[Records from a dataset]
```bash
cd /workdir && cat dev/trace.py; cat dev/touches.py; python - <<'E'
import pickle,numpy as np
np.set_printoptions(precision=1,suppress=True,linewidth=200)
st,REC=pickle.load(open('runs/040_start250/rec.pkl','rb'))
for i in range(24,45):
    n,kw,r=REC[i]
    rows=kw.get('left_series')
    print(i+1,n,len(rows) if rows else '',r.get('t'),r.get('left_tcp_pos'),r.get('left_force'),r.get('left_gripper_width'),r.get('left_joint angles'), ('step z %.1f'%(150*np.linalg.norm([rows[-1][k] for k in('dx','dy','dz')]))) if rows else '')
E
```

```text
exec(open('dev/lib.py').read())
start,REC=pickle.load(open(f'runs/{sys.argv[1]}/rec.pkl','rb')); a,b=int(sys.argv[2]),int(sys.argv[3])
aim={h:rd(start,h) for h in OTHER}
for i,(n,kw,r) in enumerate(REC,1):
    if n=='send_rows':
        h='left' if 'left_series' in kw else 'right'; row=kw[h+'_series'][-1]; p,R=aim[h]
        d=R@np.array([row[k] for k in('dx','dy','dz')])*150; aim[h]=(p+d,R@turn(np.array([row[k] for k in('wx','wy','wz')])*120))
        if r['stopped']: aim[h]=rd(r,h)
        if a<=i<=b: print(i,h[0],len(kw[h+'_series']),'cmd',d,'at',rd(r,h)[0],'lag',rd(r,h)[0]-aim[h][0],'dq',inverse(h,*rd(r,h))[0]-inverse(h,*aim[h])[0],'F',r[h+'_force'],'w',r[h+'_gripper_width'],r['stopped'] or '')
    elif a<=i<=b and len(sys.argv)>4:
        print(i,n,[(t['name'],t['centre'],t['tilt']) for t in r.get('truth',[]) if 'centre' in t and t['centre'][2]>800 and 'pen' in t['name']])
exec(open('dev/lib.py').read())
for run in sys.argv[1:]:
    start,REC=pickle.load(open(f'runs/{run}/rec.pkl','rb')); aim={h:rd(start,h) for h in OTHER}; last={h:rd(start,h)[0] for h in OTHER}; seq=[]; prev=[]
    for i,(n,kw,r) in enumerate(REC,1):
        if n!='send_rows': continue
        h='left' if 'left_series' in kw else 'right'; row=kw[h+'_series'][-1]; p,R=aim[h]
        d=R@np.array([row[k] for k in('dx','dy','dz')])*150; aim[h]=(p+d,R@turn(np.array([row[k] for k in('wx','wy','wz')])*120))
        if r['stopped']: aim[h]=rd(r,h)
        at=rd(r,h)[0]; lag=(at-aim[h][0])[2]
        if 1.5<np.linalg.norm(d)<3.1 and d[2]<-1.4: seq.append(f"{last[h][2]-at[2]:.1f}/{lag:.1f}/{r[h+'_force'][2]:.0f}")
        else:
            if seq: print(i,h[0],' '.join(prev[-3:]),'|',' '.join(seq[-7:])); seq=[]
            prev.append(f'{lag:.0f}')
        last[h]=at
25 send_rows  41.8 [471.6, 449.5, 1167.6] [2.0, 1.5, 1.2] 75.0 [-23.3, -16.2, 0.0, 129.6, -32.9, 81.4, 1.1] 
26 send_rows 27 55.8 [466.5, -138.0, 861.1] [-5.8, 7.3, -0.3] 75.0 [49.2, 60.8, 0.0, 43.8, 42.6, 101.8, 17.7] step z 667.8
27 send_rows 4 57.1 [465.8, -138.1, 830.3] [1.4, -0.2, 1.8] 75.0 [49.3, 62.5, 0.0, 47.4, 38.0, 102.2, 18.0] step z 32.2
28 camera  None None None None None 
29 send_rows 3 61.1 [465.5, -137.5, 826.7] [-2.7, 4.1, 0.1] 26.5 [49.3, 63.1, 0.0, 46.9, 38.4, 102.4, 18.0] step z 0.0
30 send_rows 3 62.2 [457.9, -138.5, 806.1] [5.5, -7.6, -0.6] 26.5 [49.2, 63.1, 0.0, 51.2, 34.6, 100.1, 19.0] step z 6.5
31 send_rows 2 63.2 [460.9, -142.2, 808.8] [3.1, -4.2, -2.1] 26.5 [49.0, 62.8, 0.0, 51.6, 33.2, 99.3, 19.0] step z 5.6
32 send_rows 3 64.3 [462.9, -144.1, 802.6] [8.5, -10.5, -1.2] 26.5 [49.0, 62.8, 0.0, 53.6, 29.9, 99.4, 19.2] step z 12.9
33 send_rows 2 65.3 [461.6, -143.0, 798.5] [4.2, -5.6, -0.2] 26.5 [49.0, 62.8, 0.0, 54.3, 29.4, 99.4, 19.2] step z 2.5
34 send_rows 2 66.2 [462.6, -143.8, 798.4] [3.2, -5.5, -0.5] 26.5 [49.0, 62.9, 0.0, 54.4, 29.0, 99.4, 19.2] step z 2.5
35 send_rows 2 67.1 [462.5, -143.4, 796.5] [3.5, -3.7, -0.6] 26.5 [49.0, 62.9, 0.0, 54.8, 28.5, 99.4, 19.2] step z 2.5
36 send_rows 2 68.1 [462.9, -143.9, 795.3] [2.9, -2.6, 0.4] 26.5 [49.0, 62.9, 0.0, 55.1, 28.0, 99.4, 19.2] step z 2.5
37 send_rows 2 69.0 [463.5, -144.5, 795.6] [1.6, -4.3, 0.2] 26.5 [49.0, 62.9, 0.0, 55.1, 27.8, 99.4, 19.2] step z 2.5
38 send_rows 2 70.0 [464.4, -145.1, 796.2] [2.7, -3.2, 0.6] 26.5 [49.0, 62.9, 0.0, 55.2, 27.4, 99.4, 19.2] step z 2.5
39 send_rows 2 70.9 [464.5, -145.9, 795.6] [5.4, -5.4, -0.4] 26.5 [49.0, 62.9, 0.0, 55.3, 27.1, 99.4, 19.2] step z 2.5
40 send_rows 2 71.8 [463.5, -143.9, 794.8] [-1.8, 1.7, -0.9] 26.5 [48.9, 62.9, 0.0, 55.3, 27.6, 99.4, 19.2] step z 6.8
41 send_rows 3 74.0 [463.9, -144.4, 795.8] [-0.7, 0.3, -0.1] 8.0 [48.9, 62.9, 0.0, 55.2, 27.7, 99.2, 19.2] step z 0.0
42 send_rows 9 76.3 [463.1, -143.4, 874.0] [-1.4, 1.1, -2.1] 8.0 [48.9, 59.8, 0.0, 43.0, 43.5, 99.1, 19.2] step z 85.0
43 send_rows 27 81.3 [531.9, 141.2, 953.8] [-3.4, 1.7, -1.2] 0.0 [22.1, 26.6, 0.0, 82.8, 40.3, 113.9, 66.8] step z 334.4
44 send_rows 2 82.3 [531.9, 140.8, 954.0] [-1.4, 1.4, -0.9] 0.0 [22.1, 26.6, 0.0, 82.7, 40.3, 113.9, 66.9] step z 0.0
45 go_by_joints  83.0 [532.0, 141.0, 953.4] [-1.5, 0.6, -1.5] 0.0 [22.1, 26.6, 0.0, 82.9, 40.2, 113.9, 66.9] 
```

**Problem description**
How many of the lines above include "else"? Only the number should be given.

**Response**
4